Phase 1/2a Safety and Immunogenicity of an Adenovirus 26 Vector Respiratory Syncytial Virus (RSV) Vaccine Encoding Prefusion F in Adults 18–50 Years and RSV-Seropositive Children 12–24 Months

Abstract

Background. Respiratory syncytial virus (RSV) remains a leading cause of pediatric morbidity, with no approved vaccine. We assessed the safety and immunogenicity of the Ad26.RSV.preF vaccine candidate in adults and children. Methods. In this randomized, double-blind, phase 1/2a, placebo-controlled study, 12 adults (18–50 years) and 36 RSV-seropositive children (12–24 months) were randomized 2:1 to Ad26.RSV.preF (1 × 1011 viral particles [vp] for adults, 5 × 1010 vp for children) or placebo, at day 1 and 29, with 6-month immunogenicity and 1-year safety follow-up.
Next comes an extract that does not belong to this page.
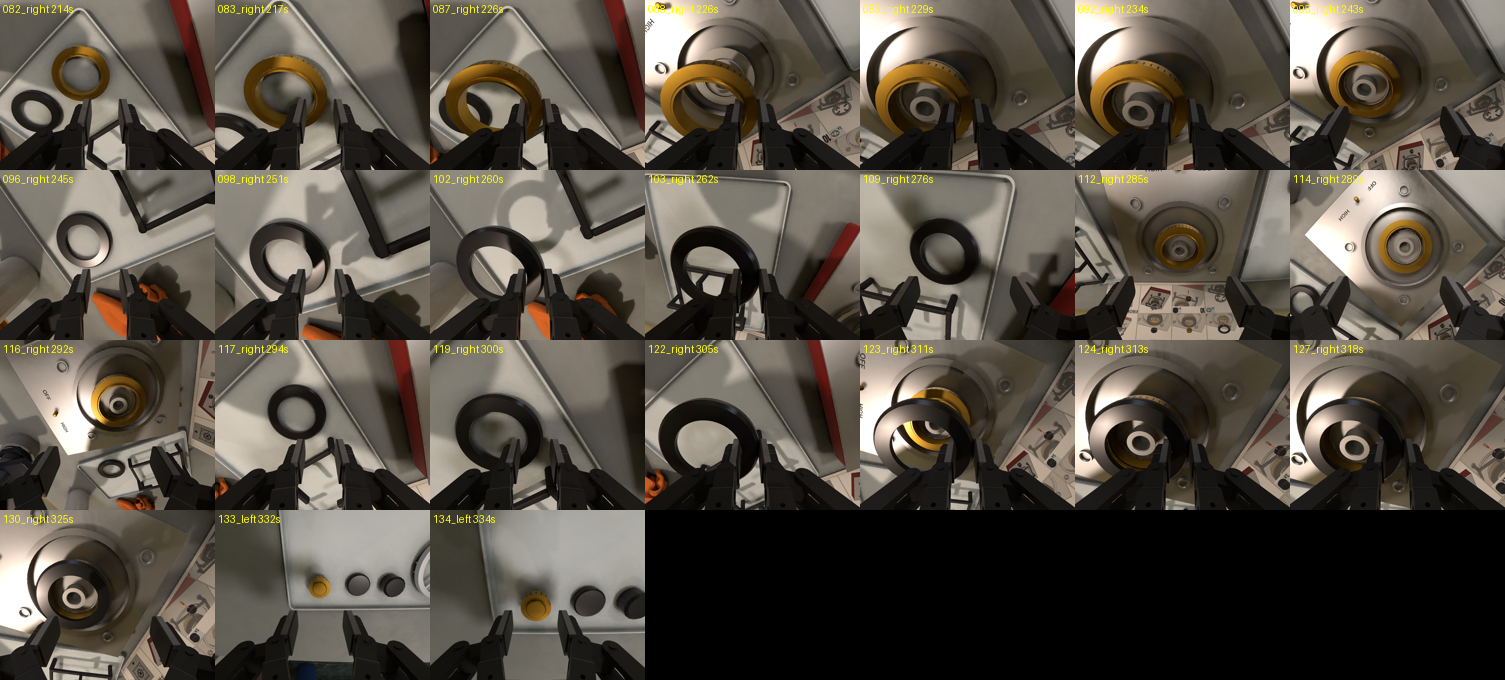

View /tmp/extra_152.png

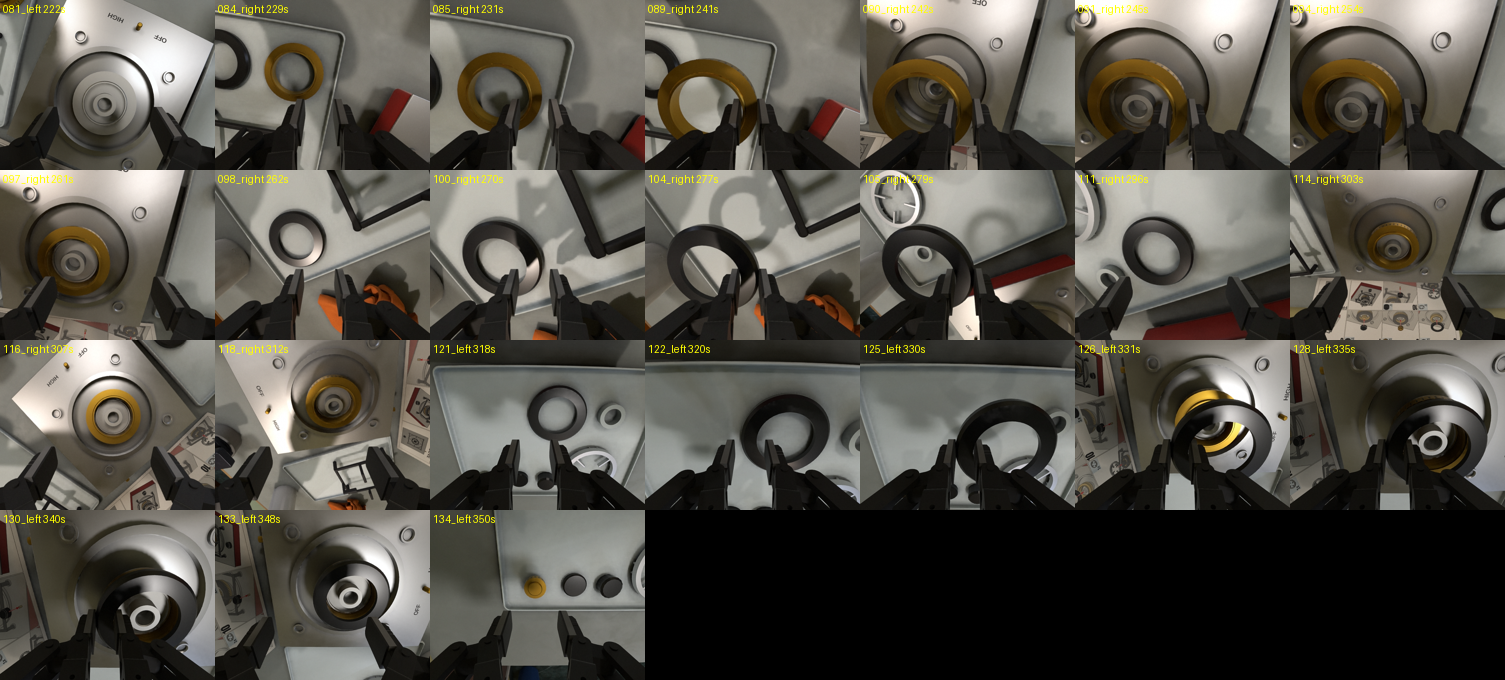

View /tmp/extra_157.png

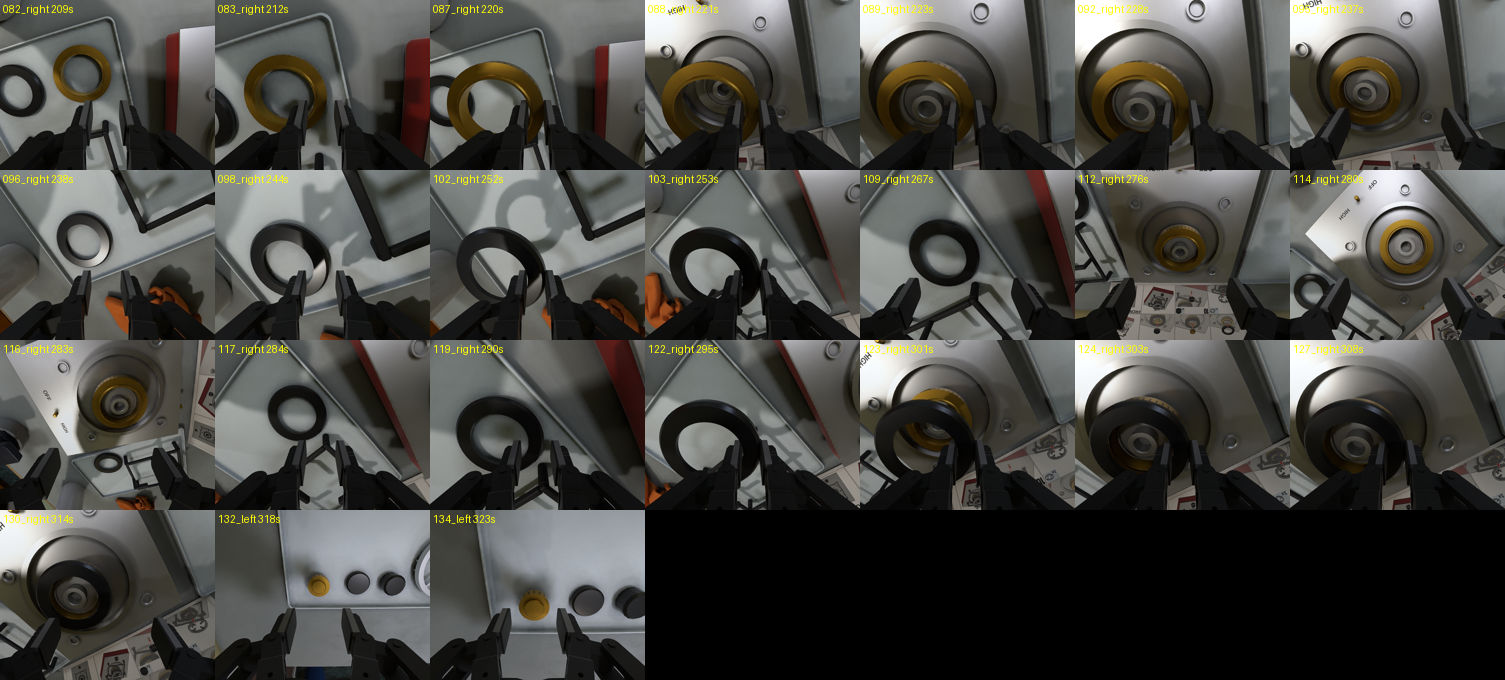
Respiratory syncytial virus infection was an exploratory outcome in children. Results. In adults, solicited adverse events (AEs) were generally mild to moderate, with no serious AEs. In children, no vaccination-related serious AEs were reported; fever was reported in 14 (58.3%) Ad26.RSV.preF recipients. Baseline pediatric geometric mean titers for RSV A2 neutralization increased from 121 (95% confidence interval [CI], 76–191) to 1608 (95% CI, 730–3544) at day 29, and 2235 (95% CI, 1586–3150) at day 57, remaining elevated over 7 months. Respiratory syncytial virus infection was confirmed in fewer children receiving Ad26.RSV.preF (1, 4.2%) than placebo (5, 41.7%). Conclusions. Ad26.RSV.preF demonstrated immunogenicity in healthy adults and toddlers, with no safety concerns raised. Evaluations in RSV-seronegative children are underway.